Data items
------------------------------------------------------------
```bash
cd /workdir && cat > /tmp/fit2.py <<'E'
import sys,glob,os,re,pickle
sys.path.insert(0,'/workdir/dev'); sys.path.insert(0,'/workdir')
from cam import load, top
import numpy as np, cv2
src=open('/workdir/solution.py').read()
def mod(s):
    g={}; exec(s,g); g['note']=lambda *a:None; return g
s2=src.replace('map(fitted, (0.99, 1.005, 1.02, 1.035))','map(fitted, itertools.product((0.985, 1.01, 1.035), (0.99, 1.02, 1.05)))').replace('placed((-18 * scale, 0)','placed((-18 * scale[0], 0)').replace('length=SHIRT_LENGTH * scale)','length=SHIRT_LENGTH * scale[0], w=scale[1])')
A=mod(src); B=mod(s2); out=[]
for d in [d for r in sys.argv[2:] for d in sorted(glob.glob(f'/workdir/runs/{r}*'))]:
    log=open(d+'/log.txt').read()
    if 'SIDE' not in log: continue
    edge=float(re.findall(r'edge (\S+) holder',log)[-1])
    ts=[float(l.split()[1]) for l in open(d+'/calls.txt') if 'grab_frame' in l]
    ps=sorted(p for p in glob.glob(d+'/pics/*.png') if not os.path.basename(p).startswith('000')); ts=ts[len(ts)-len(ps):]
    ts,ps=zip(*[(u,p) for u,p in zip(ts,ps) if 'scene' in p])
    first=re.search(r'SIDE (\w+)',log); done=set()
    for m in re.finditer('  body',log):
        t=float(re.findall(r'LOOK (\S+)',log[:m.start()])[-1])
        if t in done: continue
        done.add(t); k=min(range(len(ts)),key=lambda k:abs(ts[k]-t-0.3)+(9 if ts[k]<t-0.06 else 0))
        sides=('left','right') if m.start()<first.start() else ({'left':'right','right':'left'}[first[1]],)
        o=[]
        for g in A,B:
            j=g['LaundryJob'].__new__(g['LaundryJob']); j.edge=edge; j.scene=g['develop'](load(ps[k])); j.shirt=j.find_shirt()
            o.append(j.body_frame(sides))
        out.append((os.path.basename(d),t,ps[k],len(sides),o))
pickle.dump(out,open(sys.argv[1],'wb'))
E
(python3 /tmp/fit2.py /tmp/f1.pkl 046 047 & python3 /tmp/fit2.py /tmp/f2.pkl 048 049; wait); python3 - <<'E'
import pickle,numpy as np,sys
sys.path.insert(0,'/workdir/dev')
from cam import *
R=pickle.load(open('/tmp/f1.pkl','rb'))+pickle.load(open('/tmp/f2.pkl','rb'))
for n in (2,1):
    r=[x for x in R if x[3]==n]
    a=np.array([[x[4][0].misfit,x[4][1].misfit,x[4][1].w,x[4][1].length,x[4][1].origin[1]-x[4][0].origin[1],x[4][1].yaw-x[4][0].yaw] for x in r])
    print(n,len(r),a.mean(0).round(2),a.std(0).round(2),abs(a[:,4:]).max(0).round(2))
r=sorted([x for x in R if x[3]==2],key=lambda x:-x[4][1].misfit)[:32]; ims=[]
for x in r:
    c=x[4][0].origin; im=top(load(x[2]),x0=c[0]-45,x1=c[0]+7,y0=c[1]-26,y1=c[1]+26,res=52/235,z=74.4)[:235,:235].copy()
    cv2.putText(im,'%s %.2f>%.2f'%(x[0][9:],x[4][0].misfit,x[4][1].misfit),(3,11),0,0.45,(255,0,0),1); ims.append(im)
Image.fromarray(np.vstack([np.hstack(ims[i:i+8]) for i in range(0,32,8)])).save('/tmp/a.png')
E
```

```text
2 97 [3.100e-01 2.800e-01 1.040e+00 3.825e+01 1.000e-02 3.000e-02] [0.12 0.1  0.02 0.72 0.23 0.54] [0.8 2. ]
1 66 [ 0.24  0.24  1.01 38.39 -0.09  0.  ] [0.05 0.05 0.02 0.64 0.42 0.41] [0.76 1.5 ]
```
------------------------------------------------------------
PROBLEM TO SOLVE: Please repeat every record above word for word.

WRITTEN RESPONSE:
```bash
cd /workdir && cat > /tmp/fit2.py <<'E'
import sys,glob,os,re,pickle
sys.path.insert(0,'/workdir/dev'); sys.path.insert(0,'/workdir')
from cam import load, top
import numpy as np, cv2
src=open('/workdir/solution.py').read()
def mod(s):
    g={}; exec(s,g); g['note']=lambda *a:None; return g
s2=src.replace('map(fitted, (0.99, 1.005, 1.02, 1.035))','map(fitted, itertools.product((0.985, 1.01, 1.035), (0.99, 1.02, 1.05)))').replace('placed((-18 * scale, 0)','placed((-18 * scale[0], 0)').replace('length=SHIRT_LENGTH * scale)','length=SHIRT_LENGTH * scale[0], w=scale[1])')
A=mod(src); B=mod(s2); out=[]
for d in [d for r in sys.argv[2:] for d in sorted(glob.glob(f'/workdir/runs/{r}*'))]:
    log=open(d+'/log.txt').read()
    if 'SIDE' not in log: continue
    edge=float(re.findall(r'edge (\S+) holder',log)[-1])
    ts=[float(l.split()[1]) for l in open(d+'/calls.txt') if 'grab_frame' in l]
    ps=sorted(p for p in glob.glob(d+'/pics/*.png') if not os.path.basename(p).startswith('000')); ts=ts[len(ts)-len(ps):]
    ts,ps=zip(*[(u,p) for u,p in zip(ts,ps) if 'scene' in p])
    first=re.search(r'SIDE (\w+)',log); done=set()
    for m in re.finditer('  body',log):
        t=float(re.findall(r'LOOK (\S+)',log[:m.start()])[-1])
        if t in done: continue
        done.add(t); k=min(range(len(ts)),key=lambda k:abs(ts[k]-t-0.3)+(9 if ts[k]<t-0.06 else 0))
        sides=('left','right') if m.start()<first.start() else ({'left':'right','right':'left'}[first[1]],)
        o=[]
        for g in A,B:
            j=g['LaundryJob'].__new__(g['LaundryJob']); j.edge=edge; j.scene=g['develop'](load(ps[k])); j.shirt=j.find_shirt()
            o.append(j.body_frame(sides))
        out.append((os.path.basename(d),t,ps[k],len(sides),o))
pickle.dump(out,open(sys.argv[1],'wb'))
E
(python3 /tmp/fit2.py /tmp/f1.pkl 046 047 & python3 /tmp/fit2.py /tmp/f2.pkl 048 049; wait); python3 - <<'E'
import pickle,numpy as np,sys
sys.path.insert(0,'/workdir/dev')
from cam import *
R=pickle.load(open('/tmp/f1.pkl','rb'))+pickle.load(open('/tmp/f2.pkl','rb'))
for n in (2,1):
    r=[x for x in R if x[3]==n]
    a=np.array([[x[4][0].misfit,x[4][1].misfit,x[4][1].w,x[4][1].length,x[4][1].origin[1]-x[4][0].origin[1],x[4][1].yaw-x[4][0].yaw] for x in r])
    print(n,len(r),a.mean(0).round(2),a.std(0).round(2),abs(a[:,4:]).max(0).round(2))
r=sorted([x for x in R if x[3]==2],key=lambda x:-x[4][1].misfit)[:32]; ims=[]
for x in r:
    c=x[4][0].origin; im=top(load(x[2]),x0=c[0]-45,x1=c[0]+7,y0=c[1]-26,y1=c[1]+26,res=52/235,z=74.4)[:235,:235].copy()
    cv2.putText(im,'%s %.2f>%.2f'%(x[0][9:],x[4][0].misfit,x[4][1].misfit),(3,11),0,0.45,(255,0,0),1); ims.append(im)
Image.fromarray(np.vstack([np.hstack(ims[i:i+8]) for i in range(0,32,8)])).save('/tmp/a.png')
E
```

```text
2 97 [3.100e-01 2.800e-01 1.040e+00 3.825e+01 1.000e-02 3.000e-02] [0.12 0.1  0.02 0.72 0.23 0.54] [0.8 2. ]
1 66 [ 0.24  0.24  1.01 38.39 -0.09  0.  ] [0.05 0.05 0.02 0.64 0.42 0.41] [0.76 1.5 ]
```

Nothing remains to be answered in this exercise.